Kemen's class is going through the basics right now. They practice the weather forecast and learn how to use a work schedule. Kemen tries to teach the class the differences among the day shift, the swing shift and the late night, "graveyard shift."

"It's a very hard shift. Graveyard. Does anyone know graveyard?" Kemen says. "Graveyard is where we bury the people who die."

Some of these students work the very shifts that Kemen is talking about. Others aren't working but hope to get a job once they improve their English. Elsa from Eritrea says she didn't speak any English when she arrived in Minnesota but she's hopeful that she'll can become fluent.

I'm improving my English a little. I hope I improve my English so I can find a job and have a wonderful future.
- Elsa from Eritrea

"I'm improving my English a little," Elsa said. "I can speak a little bit. I hope I improve my English so I can find a job and have a wonderful future."

Future immigrants may have more difficulty entering classes like this one.

State officials say 300 people are currently on a waiting list to enroll in English language learning classes. Barry Shaffer is the state director of Adult Basic Education, says adult education took a 6.5% cut in state funding in the last state budget. At the same time, Shaffer says enrollment is increasing at nine percent a year.

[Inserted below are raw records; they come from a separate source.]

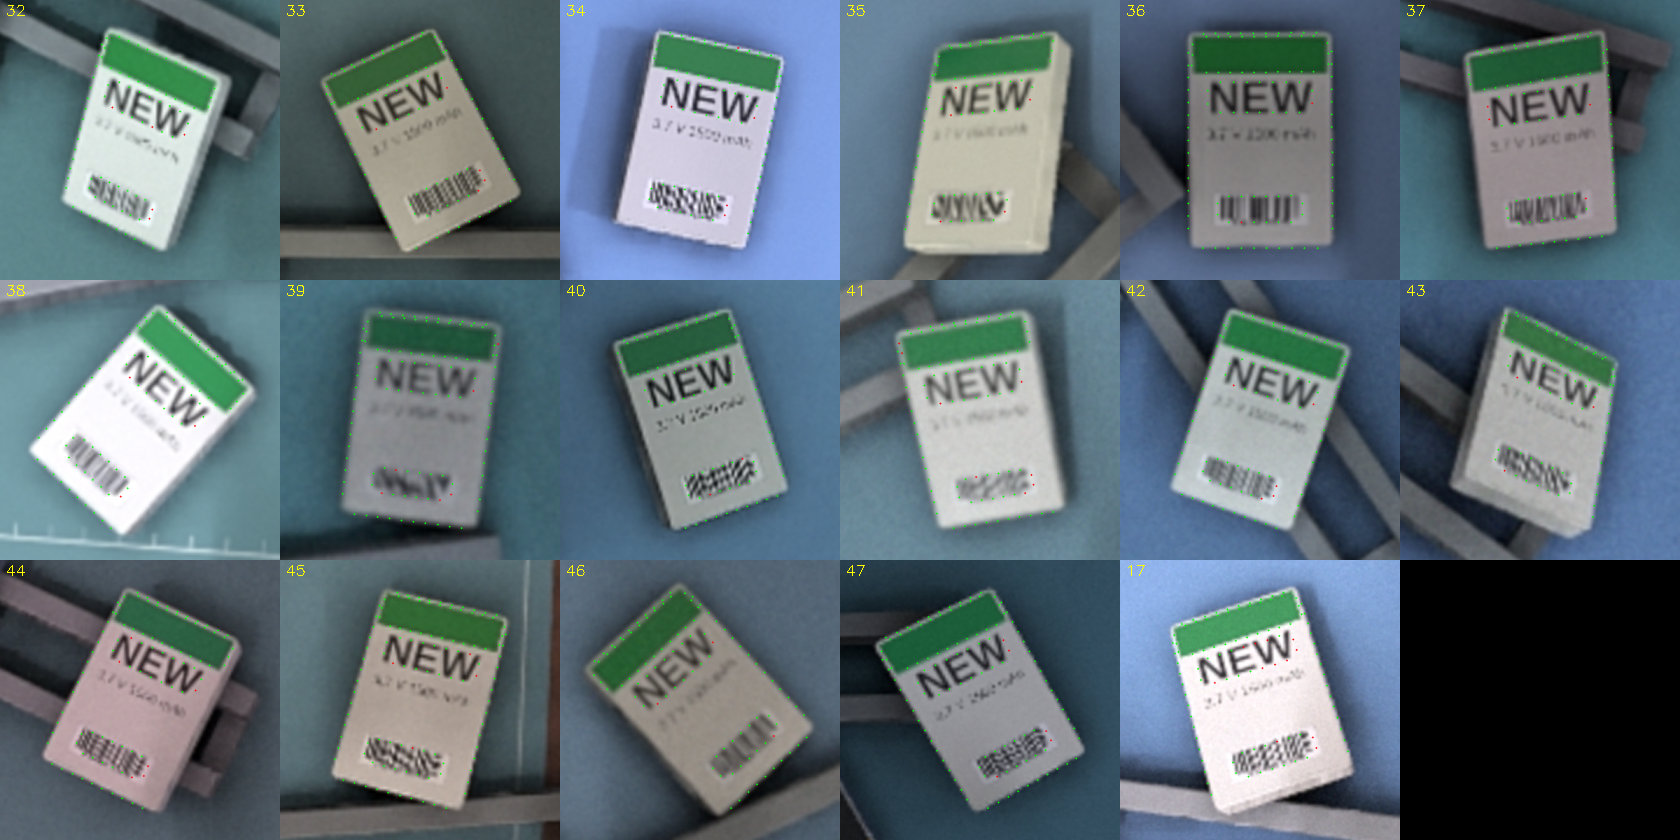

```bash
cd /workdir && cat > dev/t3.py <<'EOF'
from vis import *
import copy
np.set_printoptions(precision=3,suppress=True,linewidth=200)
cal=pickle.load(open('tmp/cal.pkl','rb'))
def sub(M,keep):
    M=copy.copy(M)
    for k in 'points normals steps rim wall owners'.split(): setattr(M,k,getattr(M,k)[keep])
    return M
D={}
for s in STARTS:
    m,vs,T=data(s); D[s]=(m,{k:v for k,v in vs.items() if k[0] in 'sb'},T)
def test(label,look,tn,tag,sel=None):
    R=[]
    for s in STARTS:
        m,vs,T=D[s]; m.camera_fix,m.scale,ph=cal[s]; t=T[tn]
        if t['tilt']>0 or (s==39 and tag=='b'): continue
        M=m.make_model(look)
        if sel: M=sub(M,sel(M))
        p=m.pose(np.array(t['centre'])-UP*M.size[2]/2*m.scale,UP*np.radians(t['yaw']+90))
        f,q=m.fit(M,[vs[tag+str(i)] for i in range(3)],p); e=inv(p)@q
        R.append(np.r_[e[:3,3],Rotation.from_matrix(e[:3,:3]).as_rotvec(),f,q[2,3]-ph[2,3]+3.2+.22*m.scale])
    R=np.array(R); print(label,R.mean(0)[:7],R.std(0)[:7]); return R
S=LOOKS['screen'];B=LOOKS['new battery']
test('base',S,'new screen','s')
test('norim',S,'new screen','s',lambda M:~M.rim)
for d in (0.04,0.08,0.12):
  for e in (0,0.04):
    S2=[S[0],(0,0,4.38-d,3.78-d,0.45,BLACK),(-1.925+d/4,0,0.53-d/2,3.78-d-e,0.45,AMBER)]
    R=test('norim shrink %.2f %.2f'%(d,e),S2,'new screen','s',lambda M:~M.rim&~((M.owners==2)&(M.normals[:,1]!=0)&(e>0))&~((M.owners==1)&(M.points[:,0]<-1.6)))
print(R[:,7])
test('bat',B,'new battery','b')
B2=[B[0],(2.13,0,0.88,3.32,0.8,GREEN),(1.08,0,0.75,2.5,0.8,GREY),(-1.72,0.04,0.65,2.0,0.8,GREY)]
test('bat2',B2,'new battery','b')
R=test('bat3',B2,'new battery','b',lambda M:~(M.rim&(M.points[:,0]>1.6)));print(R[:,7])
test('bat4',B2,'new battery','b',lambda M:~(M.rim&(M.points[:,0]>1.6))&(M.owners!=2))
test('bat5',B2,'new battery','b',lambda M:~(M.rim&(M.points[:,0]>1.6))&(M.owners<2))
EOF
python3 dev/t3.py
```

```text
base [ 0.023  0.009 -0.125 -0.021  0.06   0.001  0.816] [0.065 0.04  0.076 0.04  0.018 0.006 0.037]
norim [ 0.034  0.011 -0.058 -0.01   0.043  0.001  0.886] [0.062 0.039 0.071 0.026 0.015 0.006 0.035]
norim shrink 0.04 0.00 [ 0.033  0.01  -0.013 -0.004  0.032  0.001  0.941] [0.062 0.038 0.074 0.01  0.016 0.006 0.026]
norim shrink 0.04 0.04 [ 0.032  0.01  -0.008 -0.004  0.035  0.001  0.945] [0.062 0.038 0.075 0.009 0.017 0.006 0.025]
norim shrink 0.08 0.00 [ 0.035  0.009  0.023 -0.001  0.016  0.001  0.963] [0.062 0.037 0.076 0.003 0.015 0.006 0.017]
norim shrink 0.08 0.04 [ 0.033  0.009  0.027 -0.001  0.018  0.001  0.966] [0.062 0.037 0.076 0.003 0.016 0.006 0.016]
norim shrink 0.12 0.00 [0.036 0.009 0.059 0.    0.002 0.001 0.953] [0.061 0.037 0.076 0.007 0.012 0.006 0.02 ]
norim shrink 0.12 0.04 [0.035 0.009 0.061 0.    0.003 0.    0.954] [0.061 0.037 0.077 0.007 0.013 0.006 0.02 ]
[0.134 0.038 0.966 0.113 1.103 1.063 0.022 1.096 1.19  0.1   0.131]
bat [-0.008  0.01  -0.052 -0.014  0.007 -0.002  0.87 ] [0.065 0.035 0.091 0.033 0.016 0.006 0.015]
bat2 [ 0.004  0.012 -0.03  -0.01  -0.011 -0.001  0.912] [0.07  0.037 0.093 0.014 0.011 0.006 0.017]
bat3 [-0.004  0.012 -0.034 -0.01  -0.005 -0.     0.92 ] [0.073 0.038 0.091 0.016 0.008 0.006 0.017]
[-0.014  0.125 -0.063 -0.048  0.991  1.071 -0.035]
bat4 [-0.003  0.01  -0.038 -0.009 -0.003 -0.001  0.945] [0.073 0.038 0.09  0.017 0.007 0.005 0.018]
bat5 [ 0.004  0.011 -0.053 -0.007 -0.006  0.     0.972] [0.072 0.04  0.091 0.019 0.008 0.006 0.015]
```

"What we''ve seen is all chairs are filled," Shaffer said. "All classrooms are filled and there's no capacity to add additional teachers because of the shortage of the money."

The shortage of space and money in adult literacy programs worries Tom Cytron-Hysom, who is the facilitator of the St. Paul Community Literacy Consortium. He says St. Paul's adult literacy and English as a Second Langauge programs can barely meet current demand, let alone help the thousands of Hmong refugees who are expected to resettle in St. Paul by the end of the year.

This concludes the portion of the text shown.